4.6.5 Hybrid (SNCR and SCR)

Hybrid SNCR and SCR involves the processing of the exhaust gas through SNCR followed by SCR through the processes previously described. Hybrid has benefits over SCR in that the catalyst volumes can be decreased resulting in a lower capital cost investment and reduced space requirements.

Hybrid SCR/SNCR is technically feasible but to the authors’ knowledge has not been implemented on any plant. There are a number of uncertainties associated with the hybrid approach due to its first of a kind nature, however as both technologies are applied at different points in the cycle they are essentially independent, which reduces the likelihood of any problems with applying both in sequence. There may be

technical issues to be dealt with such as unexpected impacts on flexibility or possible issues with slippage of ammonia, however as both technologies have been

successfully retrofitted to coal plant separately it is unlikely that any such problems would be serious enough to render the hybrid unworkable. SNCR has not yet been applied at full scale in coal plant. One possible problem is that contractors may be unwilling to implement a cheaper option when a more expensive option is available and is more proven, however this is a challenge that faces every new technology and can be overcome through e.g. competitive bidding processes.

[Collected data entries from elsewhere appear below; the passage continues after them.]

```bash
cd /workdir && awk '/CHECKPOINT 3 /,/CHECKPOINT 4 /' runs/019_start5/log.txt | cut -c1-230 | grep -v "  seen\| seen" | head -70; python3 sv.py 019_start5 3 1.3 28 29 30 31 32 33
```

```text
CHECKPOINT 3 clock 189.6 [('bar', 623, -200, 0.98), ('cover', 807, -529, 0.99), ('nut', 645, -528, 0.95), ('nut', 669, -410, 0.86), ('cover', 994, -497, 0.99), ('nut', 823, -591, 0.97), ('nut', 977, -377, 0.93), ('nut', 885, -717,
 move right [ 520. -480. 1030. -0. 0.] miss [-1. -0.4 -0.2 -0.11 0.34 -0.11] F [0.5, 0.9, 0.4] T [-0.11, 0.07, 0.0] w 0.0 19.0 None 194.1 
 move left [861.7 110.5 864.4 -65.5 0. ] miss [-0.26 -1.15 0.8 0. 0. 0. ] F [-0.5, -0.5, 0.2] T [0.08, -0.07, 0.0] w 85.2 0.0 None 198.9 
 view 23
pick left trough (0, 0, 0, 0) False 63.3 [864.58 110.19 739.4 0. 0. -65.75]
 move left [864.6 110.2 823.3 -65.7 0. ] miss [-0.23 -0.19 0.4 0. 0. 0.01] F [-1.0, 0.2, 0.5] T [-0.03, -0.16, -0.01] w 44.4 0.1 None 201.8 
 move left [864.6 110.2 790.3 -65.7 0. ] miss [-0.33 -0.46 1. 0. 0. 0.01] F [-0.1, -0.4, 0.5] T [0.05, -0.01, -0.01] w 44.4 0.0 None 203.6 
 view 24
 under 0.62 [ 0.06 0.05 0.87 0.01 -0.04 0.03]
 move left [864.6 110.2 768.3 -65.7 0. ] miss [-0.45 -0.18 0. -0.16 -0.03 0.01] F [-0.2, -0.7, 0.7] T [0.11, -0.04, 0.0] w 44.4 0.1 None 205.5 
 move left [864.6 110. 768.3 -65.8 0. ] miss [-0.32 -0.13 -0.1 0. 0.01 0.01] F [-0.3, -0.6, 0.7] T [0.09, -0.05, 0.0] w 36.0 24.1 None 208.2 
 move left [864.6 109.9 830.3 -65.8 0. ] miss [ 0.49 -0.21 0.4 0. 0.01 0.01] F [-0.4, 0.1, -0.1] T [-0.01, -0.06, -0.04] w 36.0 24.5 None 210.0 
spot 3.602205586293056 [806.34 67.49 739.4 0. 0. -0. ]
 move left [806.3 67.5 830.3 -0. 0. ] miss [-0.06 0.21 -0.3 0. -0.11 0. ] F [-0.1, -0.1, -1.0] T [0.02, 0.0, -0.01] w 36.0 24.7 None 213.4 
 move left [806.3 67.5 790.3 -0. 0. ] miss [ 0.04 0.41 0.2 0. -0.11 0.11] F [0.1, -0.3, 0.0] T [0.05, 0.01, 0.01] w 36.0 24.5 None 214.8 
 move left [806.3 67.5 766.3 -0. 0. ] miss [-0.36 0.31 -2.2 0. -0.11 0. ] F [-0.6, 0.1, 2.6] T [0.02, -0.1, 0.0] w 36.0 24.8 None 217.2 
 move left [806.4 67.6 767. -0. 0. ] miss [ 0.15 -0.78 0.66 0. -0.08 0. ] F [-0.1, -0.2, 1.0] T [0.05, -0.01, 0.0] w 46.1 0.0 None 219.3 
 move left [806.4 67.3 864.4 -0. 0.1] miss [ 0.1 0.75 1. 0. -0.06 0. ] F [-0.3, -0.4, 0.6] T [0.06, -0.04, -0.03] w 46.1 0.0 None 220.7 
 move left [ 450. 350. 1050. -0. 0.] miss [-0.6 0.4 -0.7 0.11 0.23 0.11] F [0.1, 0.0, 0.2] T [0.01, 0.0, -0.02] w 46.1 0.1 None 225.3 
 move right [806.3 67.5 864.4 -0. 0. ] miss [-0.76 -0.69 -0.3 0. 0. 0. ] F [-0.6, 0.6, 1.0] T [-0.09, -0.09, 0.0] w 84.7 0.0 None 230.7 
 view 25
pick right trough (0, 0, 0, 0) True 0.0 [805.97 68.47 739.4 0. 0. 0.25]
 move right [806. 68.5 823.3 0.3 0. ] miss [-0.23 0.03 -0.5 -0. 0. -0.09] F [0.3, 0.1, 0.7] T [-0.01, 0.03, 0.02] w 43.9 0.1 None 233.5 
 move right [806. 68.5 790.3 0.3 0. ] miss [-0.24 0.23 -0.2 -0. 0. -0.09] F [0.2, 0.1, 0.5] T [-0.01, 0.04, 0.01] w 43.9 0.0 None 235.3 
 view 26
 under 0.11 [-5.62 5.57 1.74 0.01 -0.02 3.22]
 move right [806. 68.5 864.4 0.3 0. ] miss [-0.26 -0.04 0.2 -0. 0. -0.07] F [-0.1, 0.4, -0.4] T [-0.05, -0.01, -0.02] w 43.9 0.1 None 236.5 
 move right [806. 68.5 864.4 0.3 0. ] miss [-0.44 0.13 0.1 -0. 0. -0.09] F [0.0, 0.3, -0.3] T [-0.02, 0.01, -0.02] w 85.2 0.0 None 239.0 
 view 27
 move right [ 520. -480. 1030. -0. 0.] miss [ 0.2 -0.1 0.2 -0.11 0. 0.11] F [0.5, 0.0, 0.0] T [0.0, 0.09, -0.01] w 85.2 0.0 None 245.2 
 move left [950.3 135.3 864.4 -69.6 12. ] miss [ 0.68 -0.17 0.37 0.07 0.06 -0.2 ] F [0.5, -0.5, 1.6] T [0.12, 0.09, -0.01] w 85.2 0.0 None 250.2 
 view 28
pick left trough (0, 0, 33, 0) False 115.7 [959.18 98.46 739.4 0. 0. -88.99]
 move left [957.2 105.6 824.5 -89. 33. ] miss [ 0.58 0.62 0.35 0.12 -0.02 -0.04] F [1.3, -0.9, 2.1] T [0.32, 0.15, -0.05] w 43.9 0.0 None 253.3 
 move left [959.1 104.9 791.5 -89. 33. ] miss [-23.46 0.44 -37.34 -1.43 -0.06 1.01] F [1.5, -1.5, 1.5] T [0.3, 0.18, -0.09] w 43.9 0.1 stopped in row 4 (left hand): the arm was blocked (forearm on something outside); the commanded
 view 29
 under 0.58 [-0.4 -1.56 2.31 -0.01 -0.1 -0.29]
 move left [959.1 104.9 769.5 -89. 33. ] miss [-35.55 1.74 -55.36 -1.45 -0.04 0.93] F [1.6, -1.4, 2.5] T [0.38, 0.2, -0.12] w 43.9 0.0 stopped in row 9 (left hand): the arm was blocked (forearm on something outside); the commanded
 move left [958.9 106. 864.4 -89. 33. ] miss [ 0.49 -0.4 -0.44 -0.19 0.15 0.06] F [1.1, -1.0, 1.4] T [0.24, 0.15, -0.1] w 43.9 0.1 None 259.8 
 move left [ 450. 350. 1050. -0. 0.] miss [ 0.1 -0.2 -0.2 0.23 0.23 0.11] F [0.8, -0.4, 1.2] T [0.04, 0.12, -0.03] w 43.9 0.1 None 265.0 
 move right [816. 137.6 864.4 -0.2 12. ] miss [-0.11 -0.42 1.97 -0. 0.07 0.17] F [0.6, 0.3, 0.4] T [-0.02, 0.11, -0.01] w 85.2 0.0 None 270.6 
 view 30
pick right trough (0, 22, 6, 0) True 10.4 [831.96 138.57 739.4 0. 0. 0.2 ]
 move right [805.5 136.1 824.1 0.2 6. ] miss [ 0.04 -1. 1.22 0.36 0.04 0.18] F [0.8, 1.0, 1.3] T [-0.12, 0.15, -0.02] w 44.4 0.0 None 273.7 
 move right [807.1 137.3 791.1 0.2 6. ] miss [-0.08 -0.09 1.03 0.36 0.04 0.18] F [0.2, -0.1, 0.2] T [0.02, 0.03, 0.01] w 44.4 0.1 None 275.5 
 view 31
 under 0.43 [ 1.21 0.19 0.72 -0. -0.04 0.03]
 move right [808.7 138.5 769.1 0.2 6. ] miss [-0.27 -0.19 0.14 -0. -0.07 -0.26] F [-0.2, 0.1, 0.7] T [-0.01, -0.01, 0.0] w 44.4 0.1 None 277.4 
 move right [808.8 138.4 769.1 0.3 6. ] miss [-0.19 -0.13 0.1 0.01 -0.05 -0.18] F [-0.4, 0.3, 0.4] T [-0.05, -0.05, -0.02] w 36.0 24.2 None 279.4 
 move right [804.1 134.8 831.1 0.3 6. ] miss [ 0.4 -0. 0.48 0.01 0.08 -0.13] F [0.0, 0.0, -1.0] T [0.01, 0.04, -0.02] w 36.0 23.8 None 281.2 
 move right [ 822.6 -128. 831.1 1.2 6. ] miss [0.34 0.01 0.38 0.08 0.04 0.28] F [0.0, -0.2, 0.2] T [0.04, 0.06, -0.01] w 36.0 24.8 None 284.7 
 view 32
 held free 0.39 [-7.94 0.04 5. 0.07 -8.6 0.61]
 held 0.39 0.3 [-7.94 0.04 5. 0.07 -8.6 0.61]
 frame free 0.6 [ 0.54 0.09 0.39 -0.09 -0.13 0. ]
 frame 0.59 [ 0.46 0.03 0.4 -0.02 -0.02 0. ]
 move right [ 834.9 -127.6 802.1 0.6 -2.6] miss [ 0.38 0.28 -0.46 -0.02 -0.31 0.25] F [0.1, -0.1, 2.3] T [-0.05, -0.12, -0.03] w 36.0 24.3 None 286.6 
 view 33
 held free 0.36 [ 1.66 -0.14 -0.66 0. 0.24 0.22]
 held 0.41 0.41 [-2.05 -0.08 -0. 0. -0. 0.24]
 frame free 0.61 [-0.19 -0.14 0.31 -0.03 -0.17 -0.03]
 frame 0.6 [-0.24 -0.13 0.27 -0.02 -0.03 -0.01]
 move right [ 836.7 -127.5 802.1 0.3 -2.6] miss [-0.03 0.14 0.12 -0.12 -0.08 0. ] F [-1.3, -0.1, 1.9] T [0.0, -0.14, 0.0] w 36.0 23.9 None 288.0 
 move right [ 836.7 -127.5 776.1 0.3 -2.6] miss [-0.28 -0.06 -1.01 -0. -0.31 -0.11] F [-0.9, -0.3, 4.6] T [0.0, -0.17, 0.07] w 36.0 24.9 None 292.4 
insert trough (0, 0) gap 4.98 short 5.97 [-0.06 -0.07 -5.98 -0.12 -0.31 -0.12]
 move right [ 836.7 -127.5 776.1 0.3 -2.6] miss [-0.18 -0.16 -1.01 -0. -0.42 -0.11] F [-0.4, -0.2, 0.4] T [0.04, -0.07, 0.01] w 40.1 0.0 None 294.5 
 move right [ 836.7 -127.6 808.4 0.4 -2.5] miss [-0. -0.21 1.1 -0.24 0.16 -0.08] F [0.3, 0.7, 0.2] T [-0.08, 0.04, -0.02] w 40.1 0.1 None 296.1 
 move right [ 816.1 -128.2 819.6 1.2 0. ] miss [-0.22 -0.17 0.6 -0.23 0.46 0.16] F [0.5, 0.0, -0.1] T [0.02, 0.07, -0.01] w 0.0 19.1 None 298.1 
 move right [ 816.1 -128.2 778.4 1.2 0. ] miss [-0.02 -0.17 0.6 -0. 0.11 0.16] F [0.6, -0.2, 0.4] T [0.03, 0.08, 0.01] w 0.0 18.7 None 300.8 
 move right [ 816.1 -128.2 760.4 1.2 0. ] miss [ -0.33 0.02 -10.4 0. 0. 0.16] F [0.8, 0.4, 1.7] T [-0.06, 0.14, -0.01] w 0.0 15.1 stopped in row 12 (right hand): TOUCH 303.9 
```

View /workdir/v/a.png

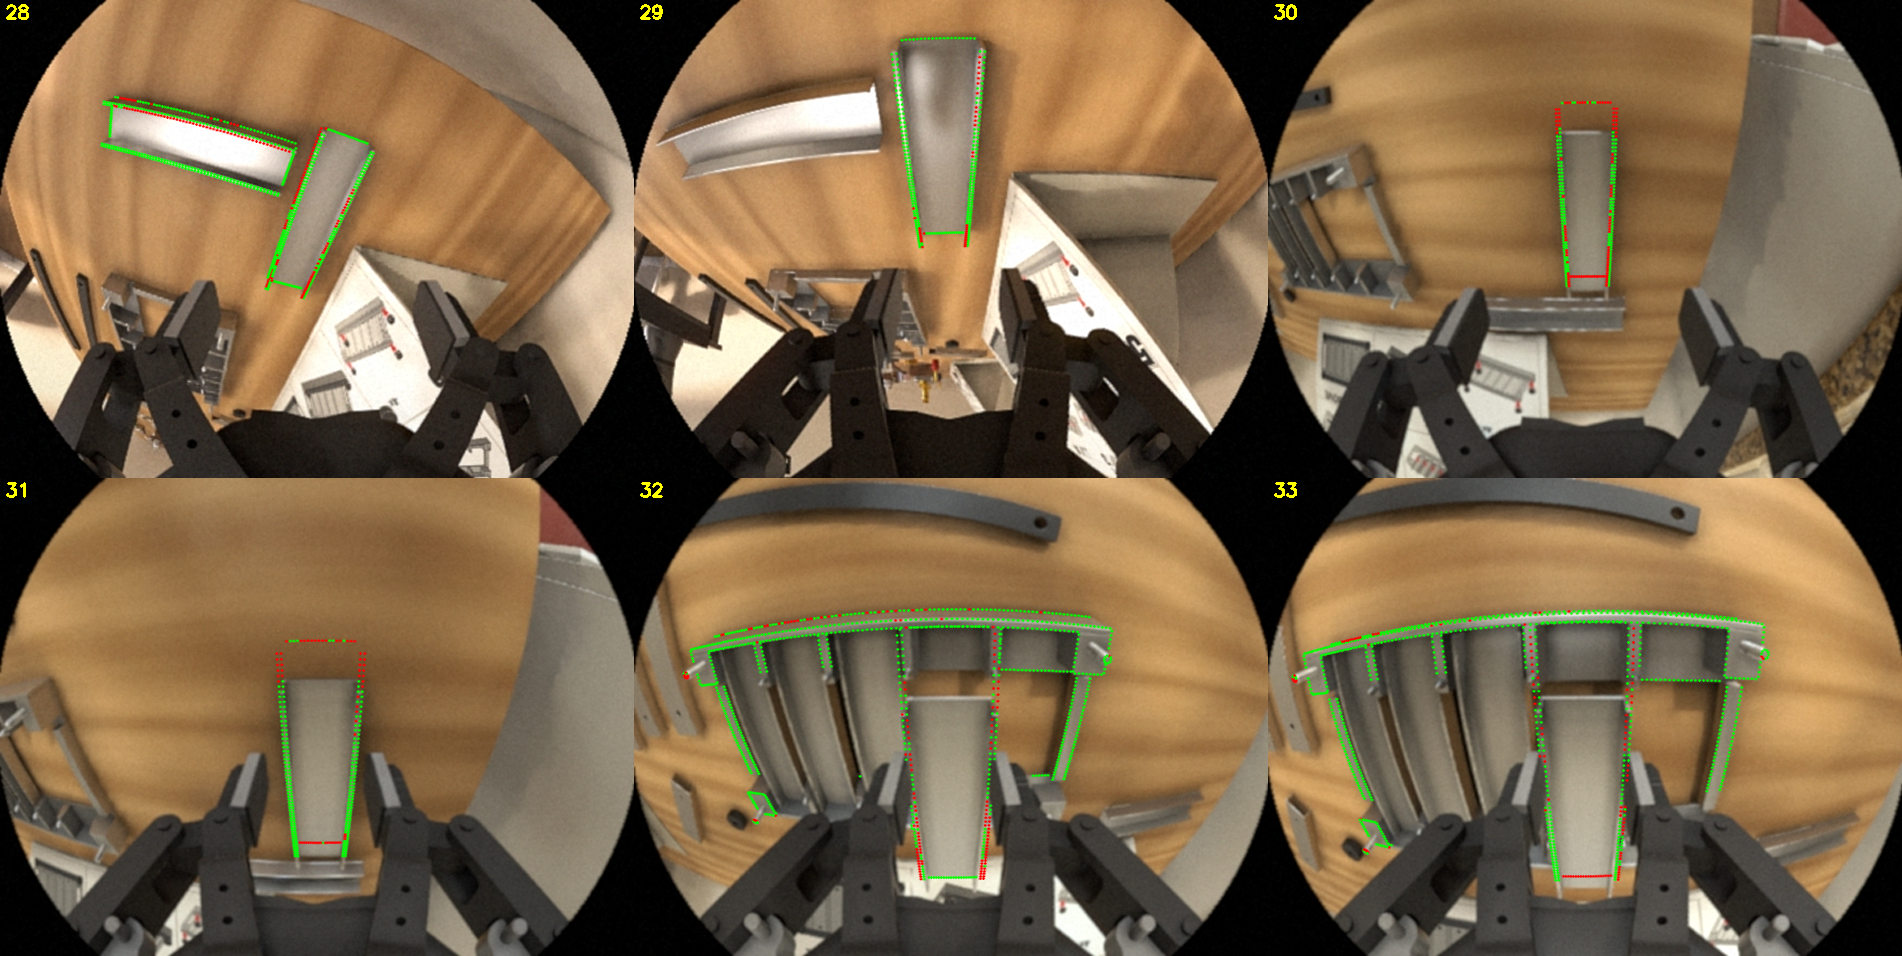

In a Hybrid plant SNCR would be applied by injecting reagent into the boiler furnace, reducing the NOx concentration at the furnace outlet and SCR would be applied to the boiler flue gases by introducing a new bypass section of ductwork cantilevered outside the rear of the boiler, which contains the catalyst. This could be achieved by building an SCR reactor with only 2/3 of the catalyst required for a full-size SCR. This hybrid option would be cheaper in capital cost to a full SCR and would have minimal impact on plant operation. Alternatively the catalyst required could be installed in existing ductwork which would be cheaper than a full size SCR, making the hybrid option significantly cheaper in terms of capital cost.